ひとこぎすると、何メートルか日常が遠ざかった気がした。もうひとこぎすると心が軽くなった。気がつくと夢中になっていた。
そうやって何度も何度も、ただ一心不乱に自転車をこぎ続けた。今まで起こった辛いこと、楽しいことも全部。様々な思いが、加速した僕のからだからこぼれていく。もうひとこぎ、もうひとこぎ。太腿が熱くなる、目を開けるのがやっとだ。もうひとこぎ、もうひとこぎ。何も聞こえない、体が悲鳴を上げる
全てを置き去りにして、僕は遂にブレーキを握った。もうこれ以上進めない、限界だった。別に悪いことをしているつもりはない。でもなぜか、罪悪感のようなものがこみ上げてきた。焦りか、苛立ちか、体が強張る感触。

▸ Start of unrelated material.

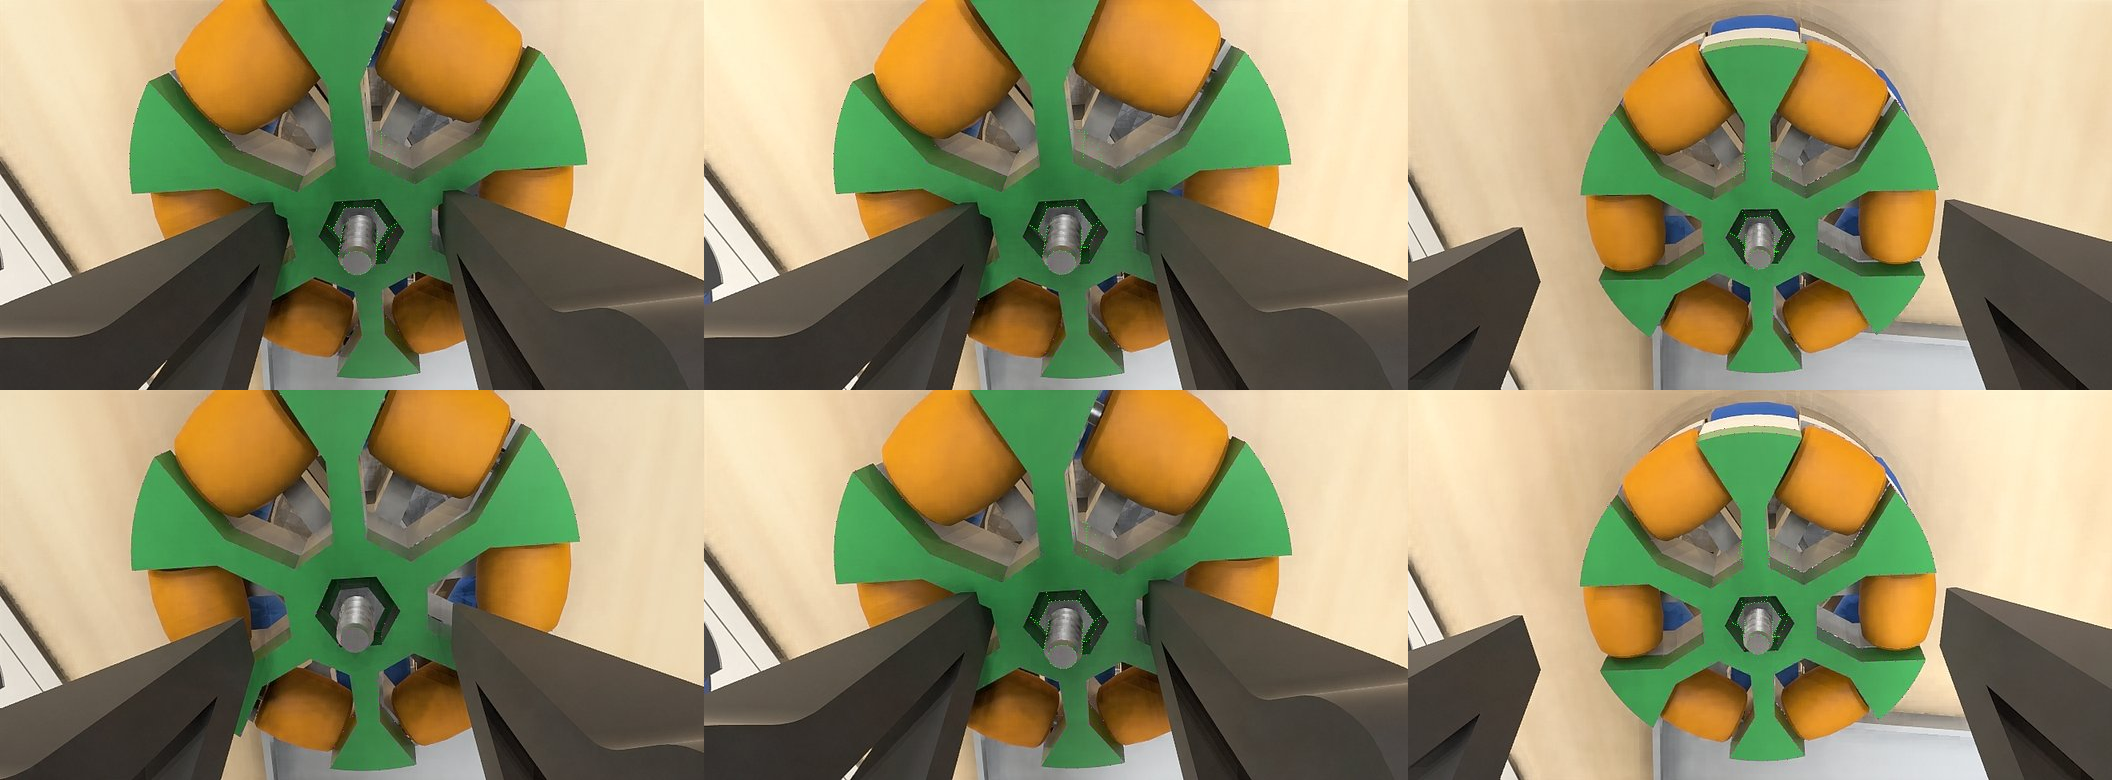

呼吸を整えながら、僕はふと周りを見渡した。見たことのない景色が広がっていた。汗をかいた僕の体に生暖かい風が吹いてくる。ふうと息を吐く。
「またここから」
小さく声に出して呟いた。
ひとこぎすると、何メートルか日常が遠ざかった気がした。もうひとこぎすると心が軽くなった。気がつくと夢中になっていた。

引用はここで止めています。